Every year Laura Tremaine at 10 Things to Tell You hosts One Day Hour by Hour. The idea is to record the mundane events of a random day in your life, once a year. She gives a convincing defense of the practice here.
Your regular day may feel super normal to you right now, but I promise that in just a few years it will look different.
See my OneDayHH 2020 here.
OneDayHH 2021: Tuesday, November 9.
Like last year, I wake up early to read my Bible and pray on the fuzzy bath mat, so I can turn on the bright light (to wake up) without waking Jason. I’m taking notes through Kings at the moment.
I suit up to take a run. Sunday we went back to normal time so it’s a lot lighter in the mornings now.
Lizzy shares a sticker with everybody at the beginning of the school day.
Bunny breakfast |
I’m reading Dangerous Journey to Caleb right now—a beautifully-illustrated adaptation of Pilgrim’s Progress.
Every other week, Caleb copies science definitions—for example, this week: “Solute.”
He also gets sheets of math problems I copy out for him.
Lizzy is learning to diagram sentences.
This week Lizzy and Ada did the experiment where you drip rubbing alcohol onto marker on a coffee filter and the colors are supposed to separate out.
Then they fill out their lab report in their books.
Disappointingly, we chose colors that have homogenous molecules, meaning there are no separate colors.
The kids are working through their Halloween candy, using the digital food scale to measure their predetermined allowed amount after meals.
Ada is starting to work on Christmas music, which is really nice.
Sometimes after lunch I’m waiting for someone to finish up some assignment so I can check it for them. I try to keep up with the news—and, especially, the cryptoquotes and crossword puzzles, while I wait. A tall cup of coffee makes it all the better.
Talking Ada through her logic lesson (“Frequency Analysis”) over a cup of apple cinnamon tea. |
I also need to do a fair amount of reading to keep up with the girl’s book reports. Sometimes it’s more challenging (unabridged Paradise Lost) than others (picture books of fairy tales).
After school, I need to get a walk in pretty early if I don’t want to be walking in the dark.
It being Thanksgiving month, this particular night I bought prepackaged turkey and gravy and served turkey sandwiches with cranberry sauce.

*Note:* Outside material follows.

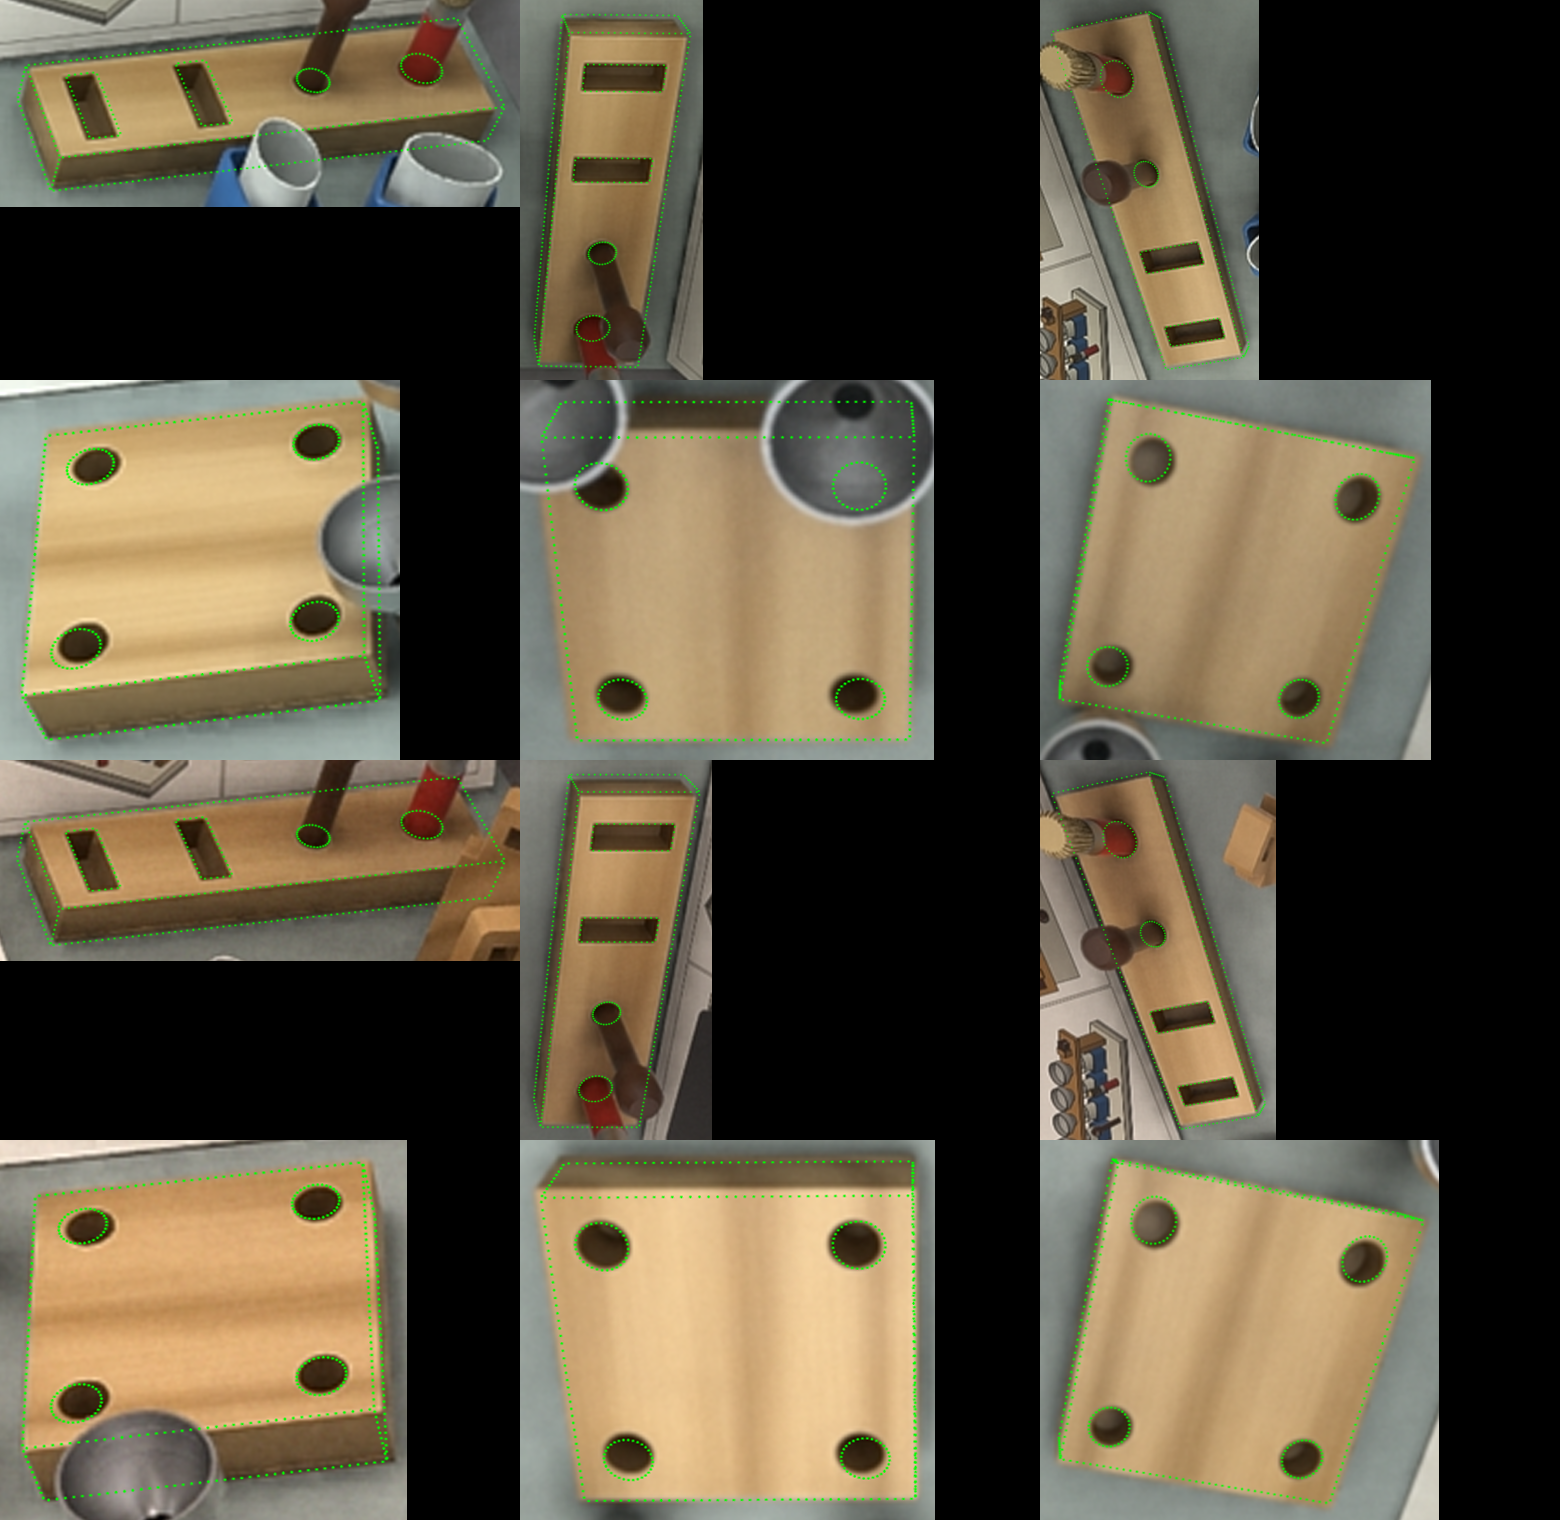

I also made fried haddock. Because delicious. And brain food. And the pilgrims probably ate stuff like that too.
Making breakfast casserole for the morning |
Clean-up crew. |
The kids like to do everything on the hoverboard. Empty the dishwasher, eat lunch, count out their Halloween candy, sweep the floor…
Not having any pumpkin pie to cap off my delicious Thanksgiving-leftover dinner, I instead finished the last piece of a pumpkin/applesauce/baked oatmeal dish we regularly make for breakfast that we call Happily Appily.
When work is done, puzzle (and sometimes even when it isn’t). |
School is done, bellies are fed, 10,000 steps are taken, breakfast and lunch are made for tomorrow, laundry is folded, and it’s time to get ready for bed.